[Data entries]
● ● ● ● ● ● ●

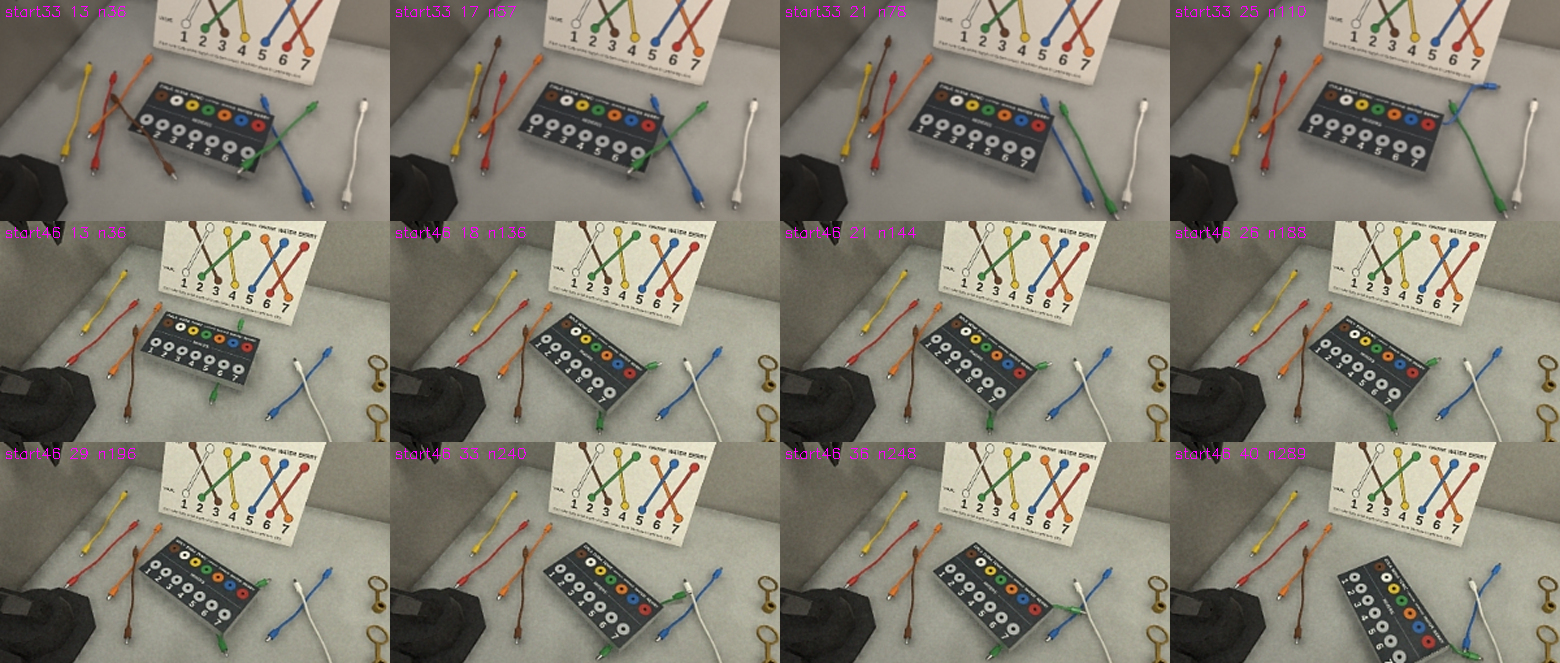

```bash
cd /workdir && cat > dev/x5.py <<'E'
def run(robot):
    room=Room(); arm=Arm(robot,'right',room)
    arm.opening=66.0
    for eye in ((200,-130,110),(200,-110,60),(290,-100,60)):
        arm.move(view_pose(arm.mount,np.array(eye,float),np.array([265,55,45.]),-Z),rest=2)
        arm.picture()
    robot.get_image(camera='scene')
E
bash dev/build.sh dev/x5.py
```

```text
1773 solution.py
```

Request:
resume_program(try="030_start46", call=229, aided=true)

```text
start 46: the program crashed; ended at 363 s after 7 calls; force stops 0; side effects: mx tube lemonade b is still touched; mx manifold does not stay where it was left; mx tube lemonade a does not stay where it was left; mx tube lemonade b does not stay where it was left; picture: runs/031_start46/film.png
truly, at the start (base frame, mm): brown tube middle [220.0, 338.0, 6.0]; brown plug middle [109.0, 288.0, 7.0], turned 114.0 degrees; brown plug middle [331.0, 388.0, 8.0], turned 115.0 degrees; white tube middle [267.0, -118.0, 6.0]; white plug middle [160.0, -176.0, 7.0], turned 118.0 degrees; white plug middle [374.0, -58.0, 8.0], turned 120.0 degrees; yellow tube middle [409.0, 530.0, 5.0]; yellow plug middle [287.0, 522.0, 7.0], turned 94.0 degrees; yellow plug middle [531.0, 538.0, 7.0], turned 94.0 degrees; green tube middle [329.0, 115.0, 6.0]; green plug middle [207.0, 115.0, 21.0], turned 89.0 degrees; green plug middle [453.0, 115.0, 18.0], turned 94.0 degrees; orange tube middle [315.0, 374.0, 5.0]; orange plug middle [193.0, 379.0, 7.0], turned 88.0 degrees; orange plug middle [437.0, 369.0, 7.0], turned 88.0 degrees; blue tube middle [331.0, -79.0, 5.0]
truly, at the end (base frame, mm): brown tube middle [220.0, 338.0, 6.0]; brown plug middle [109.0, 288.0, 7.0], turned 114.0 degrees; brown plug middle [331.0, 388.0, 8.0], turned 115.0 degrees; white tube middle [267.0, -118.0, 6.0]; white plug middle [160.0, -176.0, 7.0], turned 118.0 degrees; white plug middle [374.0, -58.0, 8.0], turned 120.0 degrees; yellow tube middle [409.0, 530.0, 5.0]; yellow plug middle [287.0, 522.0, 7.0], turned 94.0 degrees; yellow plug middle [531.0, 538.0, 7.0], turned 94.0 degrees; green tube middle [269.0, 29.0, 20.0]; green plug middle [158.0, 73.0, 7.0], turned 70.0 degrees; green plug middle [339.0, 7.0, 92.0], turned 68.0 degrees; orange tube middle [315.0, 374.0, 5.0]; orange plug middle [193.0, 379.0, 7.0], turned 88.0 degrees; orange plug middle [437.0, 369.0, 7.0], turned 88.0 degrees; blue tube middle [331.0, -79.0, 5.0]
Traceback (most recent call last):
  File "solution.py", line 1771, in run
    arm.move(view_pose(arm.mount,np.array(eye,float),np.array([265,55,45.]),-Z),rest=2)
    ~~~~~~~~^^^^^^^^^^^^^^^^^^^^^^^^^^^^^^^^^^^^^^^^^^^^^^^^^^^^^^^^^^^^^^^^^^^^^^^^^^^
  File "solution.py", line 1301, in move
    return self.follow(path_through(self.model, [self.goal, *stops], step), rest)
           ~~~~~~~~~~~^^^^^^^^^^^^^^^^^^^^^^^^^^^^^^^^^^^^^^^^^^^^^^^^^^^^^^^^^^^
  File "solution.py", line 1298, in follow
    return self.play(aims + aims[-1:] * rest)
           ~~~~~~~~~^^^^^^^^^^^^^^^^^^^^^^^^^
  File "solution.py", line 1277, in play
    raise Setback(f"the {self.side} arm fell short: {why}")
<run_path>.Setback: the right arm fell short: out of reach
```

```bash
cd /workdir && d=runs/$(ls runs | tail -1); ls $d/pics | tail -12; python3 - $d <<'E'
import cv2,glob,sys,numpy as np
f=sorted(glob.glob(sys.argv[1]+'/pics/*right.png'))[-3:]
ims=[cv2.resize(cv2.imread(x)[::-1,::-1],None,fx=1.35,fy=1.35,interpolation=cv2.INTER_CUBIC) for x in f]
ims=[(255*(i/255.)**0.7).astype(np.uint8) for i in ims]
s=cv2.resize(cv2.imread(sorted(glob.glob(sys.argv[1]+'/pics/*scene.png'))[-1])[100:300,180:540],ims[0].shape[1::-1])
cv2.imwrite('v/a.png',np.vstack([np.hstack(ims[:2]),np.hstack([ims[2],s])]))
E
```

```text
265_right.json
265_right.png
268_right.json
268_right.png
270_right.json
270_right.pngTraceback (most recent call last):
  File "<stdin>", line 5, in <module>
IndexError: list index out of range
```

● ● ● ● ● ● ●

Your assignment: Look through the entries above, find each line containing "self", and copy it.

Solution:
    return self.follow(path_through(self.model, [self.goal, *stops], step), rest)
    return self.play(aims + aims[-1:] * rest)
    raise Setback(f"the {self.side} arm fell short: {why}")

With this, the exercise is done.